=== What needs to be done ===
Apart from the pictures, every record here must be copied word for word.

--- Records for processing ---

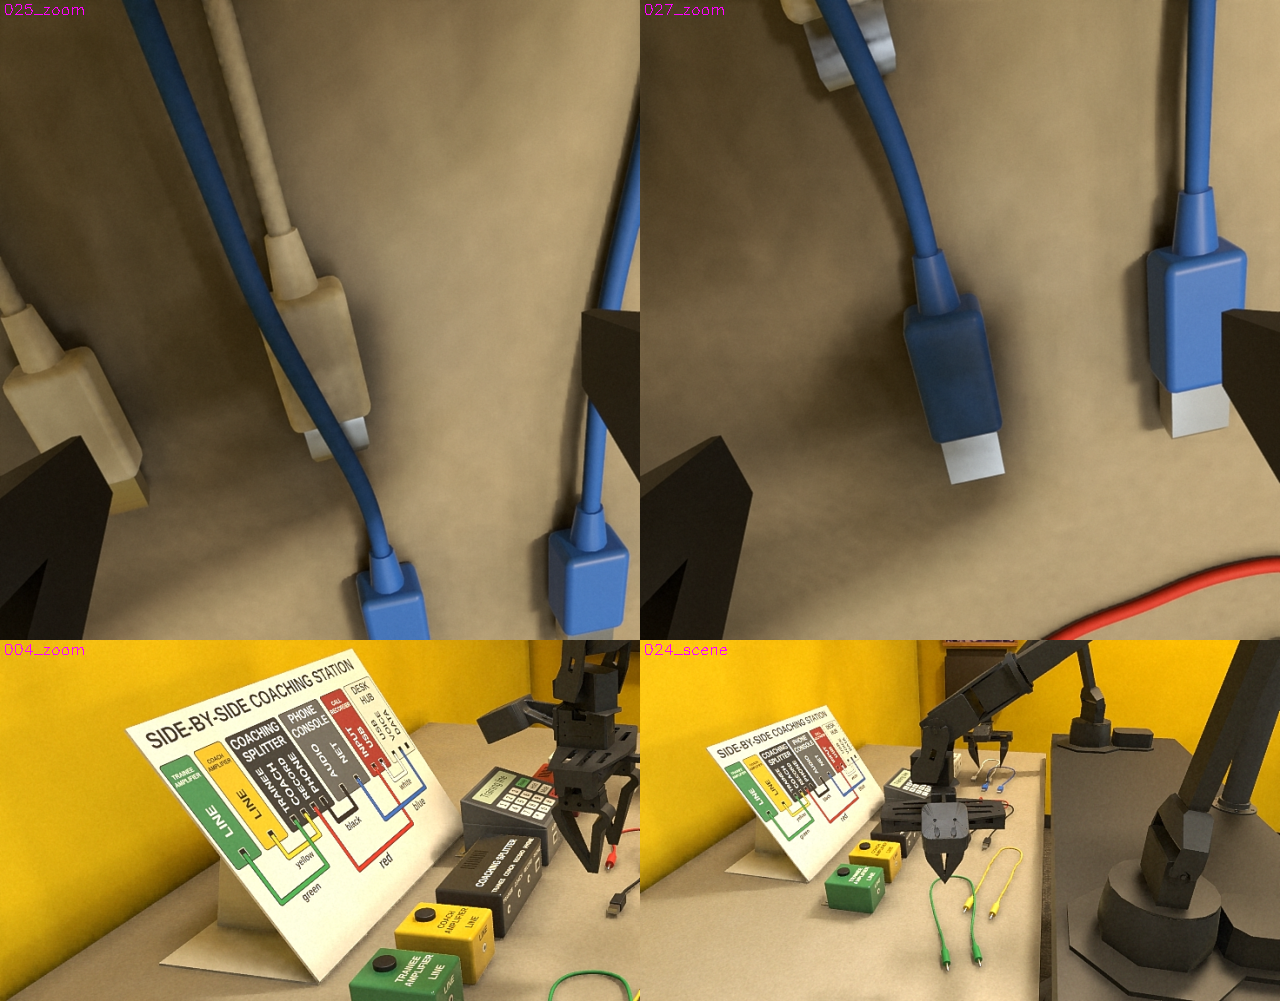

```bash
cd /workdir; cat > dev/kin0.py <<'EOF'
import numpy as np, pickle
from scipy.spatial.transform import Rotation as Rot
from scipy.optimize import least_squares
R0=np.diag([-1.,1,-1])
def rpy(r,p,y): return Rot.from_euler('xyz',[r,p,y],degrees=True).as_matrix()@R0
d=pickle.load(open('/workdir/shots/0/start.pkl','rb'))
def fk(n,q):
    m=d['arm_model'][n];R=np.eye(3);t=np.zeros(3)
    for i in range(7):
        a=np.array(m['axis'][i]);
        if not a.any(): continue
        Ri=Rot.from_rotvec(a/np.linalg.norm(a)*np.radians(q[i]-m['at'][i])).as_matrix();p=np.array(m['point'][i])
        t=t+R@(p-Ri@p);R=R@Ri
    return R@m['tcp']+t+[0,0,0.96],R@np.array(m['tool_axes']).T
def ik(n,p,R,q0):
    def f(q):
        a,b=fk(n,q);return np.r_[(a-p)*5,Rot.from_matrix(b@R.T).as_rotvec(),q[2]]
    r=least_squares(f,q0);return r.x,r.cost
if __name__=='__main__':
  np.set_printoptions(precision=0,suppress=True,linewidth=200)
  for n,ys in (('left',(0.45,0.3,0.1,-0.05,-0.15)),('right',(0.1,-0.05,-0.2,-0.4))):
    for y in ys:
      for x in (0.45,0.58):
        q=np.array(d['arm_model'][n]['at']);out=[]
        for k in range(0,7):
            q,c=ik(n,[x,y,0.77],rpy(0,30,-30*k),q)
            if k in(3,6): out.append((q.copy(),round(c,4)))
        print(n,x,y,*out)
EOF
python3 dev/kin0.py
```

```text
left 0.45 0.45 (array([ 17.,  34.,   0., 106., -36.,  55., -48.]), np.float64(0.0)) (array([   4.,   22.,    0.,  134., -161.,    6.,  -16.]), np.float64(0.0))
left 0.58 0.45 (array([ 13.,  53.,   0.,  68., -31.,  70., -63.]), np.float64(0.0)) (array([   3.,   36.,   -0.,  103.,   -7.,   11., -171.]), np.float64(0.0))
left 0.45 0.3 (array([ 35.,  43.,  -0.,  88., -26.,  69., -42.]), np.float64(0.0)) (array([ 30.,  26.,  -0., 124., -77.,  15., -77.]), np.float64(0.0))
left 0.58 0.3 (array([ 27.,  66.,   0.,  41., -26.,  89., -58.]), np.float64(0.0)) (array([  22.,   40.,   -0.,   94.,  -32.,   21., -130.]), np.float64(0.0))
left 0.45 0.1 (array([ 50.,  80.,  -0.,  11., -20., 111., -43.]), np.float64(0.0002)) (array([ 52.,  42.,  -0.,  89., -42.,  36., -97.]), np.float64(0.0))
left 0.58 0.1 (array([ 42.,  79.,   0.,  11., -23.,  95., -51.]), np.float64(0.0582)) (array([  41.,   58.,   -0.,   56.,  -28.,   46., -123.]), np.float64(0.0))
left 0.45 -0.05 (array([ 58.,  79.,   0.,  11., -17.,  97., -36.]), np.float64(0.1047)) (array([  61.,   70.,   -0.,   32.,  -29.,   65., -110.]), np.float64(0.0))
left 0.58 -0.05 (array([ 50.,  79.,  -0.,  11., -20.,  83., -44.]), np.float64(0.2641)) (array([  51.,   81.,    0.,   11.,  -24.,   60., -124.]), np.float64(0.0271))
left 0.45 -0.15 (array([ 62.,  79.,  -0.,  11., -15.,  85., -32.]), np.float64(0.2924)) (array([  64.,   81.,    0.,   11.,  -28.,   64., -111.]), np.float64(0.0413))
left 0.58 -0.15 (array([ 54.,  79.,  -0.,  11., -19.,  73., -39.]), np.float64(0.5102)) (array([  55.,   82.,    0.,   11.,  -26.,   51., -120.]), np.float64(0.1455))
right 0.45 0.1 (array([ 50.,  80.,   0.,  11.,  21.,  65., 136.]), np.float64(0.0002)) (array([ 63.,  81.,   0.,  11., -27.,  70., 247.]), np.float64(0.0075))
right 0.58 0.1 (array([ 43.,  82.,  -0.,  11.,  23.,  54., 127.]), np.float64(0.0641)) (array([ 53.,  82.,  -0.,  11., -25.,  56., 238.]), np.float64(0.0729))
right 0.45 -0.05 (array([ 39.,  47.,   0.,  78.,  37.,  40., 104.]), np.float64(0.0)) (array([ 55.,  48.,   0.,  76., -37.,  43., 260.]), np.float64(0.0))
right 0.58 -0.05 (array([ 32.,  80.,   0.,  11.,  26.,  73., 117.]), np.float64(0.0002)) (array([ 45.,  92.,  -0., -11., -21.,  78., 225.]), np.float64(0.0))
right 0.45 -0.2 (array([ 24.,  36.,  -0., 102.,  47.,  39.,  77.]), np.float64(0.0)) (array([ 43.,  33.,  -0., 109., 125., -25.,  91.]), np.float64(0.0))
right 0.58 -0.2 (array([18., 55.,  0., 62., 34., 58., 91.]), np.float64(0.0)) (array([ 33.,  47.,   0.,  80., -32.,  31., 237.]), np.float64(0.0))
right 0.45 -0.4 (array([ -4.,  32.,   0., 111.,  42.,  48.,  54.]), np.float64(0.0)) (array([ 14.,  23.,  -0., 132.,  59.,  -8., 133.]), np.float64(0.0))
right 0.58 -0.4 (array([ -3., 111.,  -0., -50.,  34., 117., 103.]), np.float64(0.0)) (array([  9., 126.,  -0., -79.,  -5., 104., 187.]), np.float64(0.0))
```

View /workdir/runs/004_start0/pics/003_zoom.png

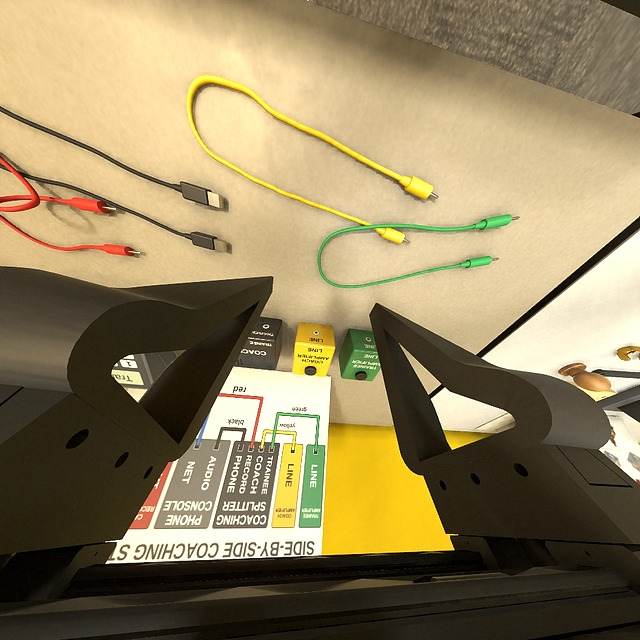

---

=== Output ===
```bash
cd /workdir; cat > dev/kin0.py <<'EOF'
import numpy as np, pickle
from scipy.spatial.transform import Rotation as Rot
from scipy.optimize import least_squares
R0=np.diag([-1.,1,-1])
def rpy(r,p,y): return Rot.from_euler('xyz',[r,p,y],degrees=True).as_matrix()@R0
d=pickle.load(open('/workdir/shots/0/start.pkl','rb'))
def fk(n,q):
    m=d['arm_model'][n];R=np.eye(3);t=np.zeros(3)
    for i in range(7):
        a=np.array(m['axis'][i]);
        if not a.any(): continue
        Ri=Rot.from_rotvec(a/np.linalg.norm(a)*np.radians(q[i]-m['at'][i])).as_matrix();p=np.array(m['point'][i])
        t=t+R@(p-Ri@p);R=R@Ri
    return R@m['tcp']+t+[0,0,0.96],R@np.array(m['tool_axes']).T
def ik(n,p,R,q0):
    def f(q):
        a,b=fk(n,q);return np.r_[(a-p)*5,Rot.from_matrix(b@R.T).as_rotvec(),q[2]]
    r=least_squares(f,q0);return r.x,r.cost
if __name__=='__main__':
  np.set_printoptions(precision=0,suppress=True,linewidth=200)
  for n,ys in (('left',(0.45,0.3,0.1,-0.05,-0.15)),('right',(0.1,-0.05,-0.2,-0.4))):
    for y in ys:
      for x in (0.45,0.58):
        q=np.array(d['arm_model'][n]['at']);out=[]
        for k in range(0,7):
            q,c=ik(n,[x,y,0.77],rpy(0,30,-30*k),q)
            if k in(3,6): out.append((q.copy(),round(c,4)))
        print(n,x,y,*out)
EOF
python3 dev/kin0.py
```

```text
left 0.45 0.45 (array([ 17.,  34.,   0., 106., -36.,  55., -48.]), np.float64(0.0)) (array([   4.,   22.,    0.,  134., -161.,    6.,  -16.]), np.float64(0.0))
left 0.58 0.45 (array([ 13.,  53.,   0.,  68., -31.,  70., -63.]), np.float64(0.0)) (array([   3.,   36.,   -0.,  103.,   -7.,   11., -171.]), np.float64(0.0))
left 0.45 0.3 (array([ 35.,  43.,  -0.,  88., -26.,  69., -42.]), np.float64(0.0)) (array([ 30.,  26.,  -0., 124., -77.,  15., -77.]), np.float64(0.0))
left 0.58 0.3 (array([ 27.,  66.,   0.,  41., -26.,  89., -58.]), np.float64(0.0)) (array([  22.,   40.,   -0.,   94.,  -32.,   21., -130.]), np.float64(0.0))
left 0.45 0.1 (array([ 50.,  80.,  -0.,  11., -20., 111., -43.]), np.float64(0.0002)) (array([ 52.,  42.,  -0.,  89., -42.,  36., -97.]), np.float64(0.0))
left 0.58 0.1 (array([ 42.,  79.,   0.,  11., -23.,  95., -51.]), np.float64(0.0582)) (array([  41.,   58.,   -0.,   56.,  -28.,   46., -123.]), np.float64(0.0))
left 0.45 -0.05 (array([ 58.,  79.,   0.,  11., -17.,  97., -36.]), np.float64(0.1047)) (array([  61.,   70.,   -0.,   32.,  -29.,   65., -110.]), np.float64(0.0))
left 0.58 -0.05 (array([ 50.,  79.,  -0.,  11., -20.,  83., -44.]), np.float64(0.2641)) (array([  51.,   81.,    0.,   11.,  -24.,   60., -124.]), np.float64(0.0271))
left 0.45 -0.15 (array([ 62.,  79.,  -0.,  11., -15.,  85., -32.]), np.float64(0.2924)) (array([  64.,   81.,    0.,   11.,  -28.,   64., -111.]), np.float64(0.0413))
left 0.58 -0.15 (array([ 54.,  79.,  -0.,  11., -19.,  73., -39.]), np.float64(0.5102)) (array([  55.,   82.,    0.,   11.,  -26.,   51., -120.]), np.float64(0.1455))
right 0.45 0.1 (array([ 50.,  80.,   0.,  11.,  21.,  65., 136.]), np.float64(0.0002)) (array([ 63.,  81.,   0.,  11., -27.,  70., 247.]), np.float64(0.0075))
right 0.58 0.1 (array([ 43.,  82.,  -0.,  11.,  23.,  54., 127.]), np.float64(0.0641)) (array([ 53.,  82.,  -0.,  11., -25.,  56., 238.]), np.float64(0.0729))
right 0.45 -0.05 (array([ 39.,  47.,   0.,  78.,  37.,  40., 104.]), np.float64(0.0)) (array([ 55.,  48.,   0.,  76., -37.,  43., 260.]), np.float64(0.0))
right 0.58 -0.05 (array([ 32.,  80.,   0.,  11.,  26.,  73., 117.]), np.float64(0.0002)) (array([ 45.,  92.,  -0., -11., -21.,  78., 225.]), np.float64(0.0))
right 0.45 -0.2 (array([ 24.,  36.,  -0., 102.,  47.,  39.,  77.]), np.float64(0.0)) (array([ 43.,  33.,  -0., 109., 125., -25.,  91.]), np.float64(0.0))
right 0.58 -0.2 (array([18., 55.,  0., 62., 34., 58., 91.]), np.float64(0.0)) (array([ 33.,  47.,   0.,  80., -32.,  31., 237.]), np.float64(0.0))
right 0.45 -0.4 (array([ -4.,  32.,   0., 111.,  42.,  48.,  54.]), np.float64(0.0)) (array([ 14.,  23.,  -0., 132.,  59.,  -8., 133.]), np.float64(0.0))
right 0.58 -0.4 (array([ -3., 111.,  -0., -50.,  34., 117., 103.]), np.float64(0.0)) (array([  9., 126.,  -0., -79.,  -5., 104., 187.]), np.float64(0.0))
```

View /workdir/runs/004_start0/pics/003_zoom.png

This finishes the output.